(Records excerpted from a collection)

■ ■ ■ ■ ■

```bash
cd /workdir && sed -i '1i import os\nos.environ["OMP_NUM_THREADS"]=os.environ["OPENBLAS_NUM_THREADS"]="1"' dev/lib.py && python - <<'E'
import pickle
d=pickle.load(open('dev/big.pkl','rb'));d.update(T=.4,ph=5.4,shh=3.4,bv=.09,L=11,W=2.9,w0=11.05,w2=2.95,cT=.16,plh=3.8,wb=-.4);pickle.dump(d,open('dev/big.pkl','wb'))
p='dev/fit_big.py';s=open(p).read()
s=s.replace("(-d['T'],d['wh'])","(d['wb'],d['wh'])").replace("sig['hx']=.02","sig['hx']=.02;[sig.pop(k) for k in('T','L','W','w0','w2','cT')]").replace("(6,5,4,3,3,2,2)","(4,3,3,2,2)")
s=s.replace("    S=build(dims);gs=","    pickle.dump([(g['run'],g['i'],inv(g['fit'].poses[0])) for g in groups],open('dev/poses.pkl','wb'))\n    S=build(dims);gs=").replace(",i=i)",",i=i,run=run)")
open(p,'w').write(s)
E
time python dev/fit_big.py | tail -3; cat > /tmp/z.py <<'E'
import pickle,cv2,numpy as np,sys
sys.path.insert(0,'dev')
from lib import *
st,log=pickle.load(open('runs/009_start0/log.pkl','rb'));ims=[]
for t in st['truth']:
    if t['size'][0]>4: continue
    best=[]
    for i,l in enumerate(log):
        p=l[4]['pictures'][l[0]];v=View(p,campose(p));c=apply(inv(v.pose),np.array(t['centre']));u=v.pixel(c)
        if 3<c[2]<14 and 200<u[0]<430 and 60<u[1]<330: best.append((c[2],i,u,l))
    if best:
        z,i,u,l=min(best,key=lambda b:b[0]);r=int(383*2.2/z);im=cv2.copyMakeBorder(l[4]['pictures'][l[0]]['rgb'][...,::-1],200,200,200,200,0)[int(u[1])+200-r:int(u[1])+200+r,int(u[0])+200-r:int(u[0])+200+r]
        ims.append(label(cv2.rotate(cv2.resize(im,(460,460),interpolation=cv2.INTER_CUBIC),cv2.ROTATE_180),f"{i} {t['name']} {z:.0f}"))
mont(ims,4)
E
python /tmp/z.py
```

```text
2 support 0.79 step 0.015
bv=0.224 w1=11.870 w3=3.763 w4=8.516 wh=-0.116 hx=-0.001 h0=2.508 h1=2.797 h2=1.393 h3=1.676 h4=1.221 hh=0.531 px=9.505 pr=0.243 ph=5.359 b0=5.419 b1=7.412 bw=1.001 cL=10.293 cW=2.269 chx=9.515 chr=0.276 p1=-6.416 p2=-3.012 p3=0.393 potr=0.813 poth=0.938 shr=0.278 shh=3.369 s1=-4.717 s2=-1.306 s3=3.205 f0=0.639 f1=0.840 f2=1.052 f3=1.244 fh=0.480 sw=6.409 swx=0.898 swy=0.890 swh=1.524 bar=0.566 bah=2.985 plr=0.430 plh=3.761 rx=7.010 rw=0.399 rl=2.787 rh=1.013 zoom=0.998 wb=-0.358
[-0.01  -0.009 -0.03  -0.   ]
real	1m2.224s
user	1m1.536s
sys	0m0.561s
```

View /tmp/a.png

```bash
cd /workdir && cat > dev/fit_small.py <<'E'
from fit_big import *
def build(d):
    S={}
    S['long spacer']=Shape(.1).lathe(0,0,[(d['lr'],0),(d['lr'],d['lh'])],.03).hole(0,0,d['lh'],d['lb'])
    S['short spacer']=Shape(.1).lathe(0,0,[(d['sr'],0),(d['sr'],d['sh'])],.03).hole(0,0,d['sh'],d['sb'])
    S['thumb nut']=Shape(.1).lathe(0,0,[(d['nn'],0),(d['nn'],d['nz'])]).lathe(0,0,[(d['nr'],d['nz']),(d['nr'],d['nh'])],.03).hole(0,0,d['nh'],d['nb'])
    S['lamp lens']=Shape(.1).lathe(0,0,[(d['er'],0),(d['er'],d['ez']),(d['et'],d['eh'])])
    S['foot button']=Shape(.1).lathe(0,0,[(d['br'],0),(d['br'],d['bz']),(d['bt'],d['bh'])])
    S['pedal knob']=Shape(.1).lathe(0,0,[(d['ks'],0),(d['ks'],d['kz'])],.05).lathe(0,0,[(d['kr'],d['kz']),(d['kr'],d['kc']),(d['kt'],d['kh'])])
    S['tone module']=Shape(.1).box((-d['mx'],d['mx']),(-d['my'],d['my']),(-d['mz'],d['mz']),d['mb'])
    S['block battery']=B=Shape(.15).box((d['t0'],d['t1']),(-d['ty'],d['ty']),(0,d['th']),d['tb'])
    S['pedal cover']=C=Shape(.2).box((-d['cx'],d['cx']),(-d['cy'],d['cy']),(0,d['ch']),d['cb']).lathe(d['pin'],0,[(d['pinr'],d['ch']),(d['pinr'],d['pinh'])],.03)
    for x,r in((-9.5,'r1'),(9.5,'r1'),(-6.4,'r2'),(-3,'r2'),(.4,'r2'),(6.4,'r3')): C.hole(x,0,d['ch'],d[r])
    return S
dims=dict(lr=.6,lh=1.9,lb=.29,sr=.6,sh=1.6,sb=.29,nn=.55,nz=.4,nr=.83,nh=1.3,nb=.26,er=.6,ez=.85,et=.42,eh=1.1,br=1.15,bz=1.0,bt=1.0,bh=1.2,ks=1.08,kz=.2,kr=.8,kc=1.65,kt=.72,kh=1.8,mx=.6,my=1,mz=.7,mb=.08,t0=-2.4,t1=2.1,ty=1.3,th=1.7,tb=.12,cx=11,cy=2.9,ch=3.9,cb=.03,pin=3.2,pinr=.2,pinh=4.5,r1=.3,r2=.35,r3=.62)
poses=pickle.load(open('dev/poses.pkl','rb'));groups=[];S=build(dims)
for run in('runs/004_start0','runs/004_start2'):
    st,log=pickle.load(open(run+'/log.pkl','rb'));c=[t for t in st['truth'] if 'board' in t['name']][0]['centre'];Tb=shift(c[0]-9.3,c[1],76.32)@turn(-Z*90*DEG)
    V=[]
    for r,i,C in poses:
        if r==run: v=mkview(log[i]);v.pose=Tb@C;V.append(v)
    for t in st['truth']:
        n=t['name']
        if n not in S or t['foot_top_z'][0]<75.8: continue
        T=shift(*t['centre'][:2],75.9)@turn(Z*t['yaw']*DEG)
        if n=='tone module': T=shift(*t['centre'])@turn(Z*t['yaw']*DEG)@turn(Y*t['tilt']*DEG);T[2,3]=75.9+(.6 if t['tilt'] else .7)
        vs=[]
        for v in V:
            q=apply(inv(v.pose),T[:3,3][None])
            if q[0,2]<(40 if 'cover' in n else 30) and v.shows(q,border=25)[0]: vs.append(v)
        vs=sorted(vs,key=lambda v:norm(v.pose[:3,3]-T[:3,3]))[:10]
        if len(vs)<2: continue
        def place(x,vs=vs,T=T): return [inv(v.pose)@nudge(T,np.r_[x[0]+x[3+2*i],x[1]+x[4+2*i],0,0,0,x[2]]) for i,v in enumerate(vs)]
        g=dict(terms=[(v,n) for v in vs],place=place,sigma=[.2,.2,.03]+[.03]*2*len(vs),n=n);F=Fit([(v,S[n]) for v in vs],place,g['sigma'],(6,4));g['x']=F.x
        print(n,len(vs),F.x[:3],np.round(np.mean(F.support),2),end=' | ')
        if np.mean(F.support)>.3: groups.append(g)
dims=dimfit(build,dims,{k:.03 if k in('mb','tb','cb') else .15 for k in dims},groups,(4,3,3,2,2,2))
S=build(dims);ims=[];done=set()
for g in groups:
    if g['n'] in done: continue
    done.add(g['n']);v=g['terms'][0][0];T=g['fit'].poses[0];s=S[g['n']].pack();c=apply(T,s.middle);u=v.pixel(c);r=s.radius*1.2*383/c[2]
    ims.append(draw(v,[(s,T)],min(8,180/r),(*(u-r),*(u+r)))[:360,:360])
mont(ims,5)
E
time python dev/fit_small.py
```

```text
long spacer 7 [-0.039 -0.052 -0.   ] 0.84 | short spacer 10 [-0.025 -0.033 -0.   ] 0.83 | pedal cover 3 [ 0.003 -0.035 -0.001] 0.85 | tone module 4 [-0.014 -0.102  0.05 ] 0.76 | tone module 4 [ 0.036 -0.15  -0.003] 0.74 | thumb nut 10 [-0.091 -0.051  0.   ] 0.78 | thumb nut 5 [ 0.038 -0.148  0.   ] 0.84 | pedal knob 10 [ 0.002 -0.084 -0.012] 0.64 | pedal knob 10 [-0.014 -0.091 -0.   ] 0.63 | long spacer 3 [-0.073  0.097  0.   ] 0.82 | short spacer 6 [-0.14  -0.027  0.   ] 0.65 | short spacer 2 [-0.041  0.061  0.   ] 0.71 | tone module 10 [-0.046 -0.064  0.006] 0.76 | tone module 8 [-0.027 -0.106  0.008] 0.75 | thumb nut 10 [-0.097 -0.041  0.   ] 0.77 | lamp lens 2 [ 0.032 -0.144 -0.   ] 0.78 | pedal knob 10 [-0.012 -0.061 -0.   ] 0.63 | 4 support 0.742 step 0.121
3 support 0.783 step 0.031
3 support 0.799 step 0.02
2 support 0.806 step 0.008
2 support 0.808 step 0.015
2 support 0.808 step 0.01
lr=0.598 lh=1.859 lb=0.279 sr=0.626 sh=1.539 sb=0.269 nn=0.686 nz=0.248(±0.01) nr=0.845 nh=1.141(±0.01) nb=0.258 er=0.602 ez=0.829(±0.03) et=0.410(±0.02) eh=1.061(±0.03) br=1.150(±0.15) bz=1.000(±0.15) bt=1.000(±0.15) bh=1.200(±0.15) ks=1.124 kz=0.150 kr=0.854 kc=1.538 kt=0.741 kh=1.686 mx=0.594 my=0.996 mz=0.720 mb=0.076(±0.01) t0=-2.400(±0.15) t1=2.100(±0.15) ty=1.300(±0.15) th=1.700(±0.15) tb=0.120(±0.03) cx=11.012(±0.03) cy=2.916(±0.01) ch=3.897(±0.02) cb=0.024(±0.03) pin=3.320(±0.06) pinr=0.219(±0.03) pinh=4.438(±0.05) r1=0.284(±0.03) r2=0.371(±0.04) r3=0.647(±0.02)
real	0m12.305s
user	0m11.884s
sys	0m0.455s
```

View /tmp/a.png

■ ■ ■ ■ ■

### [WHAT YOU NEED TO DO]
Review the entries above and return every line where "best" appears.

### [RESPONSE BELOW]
    best=[]
        if 3<c[2]<14 and 200<u[0]<430 and 60<u[1]<330: best.append((c[2],i,u,l))
    if best:
        z,i,u,l=min(best,key=lambda b:b[0]);r=int(383*2.2/z);im=cv2.copyMakeBorder(l[4]['pictures'][l[0]]['rgb'][...,::-1],200,200,200,200,0)[int(u[1])+200-r:int(u[1])+200+r,int(u[0])+200-r:int(u[0])+200+r]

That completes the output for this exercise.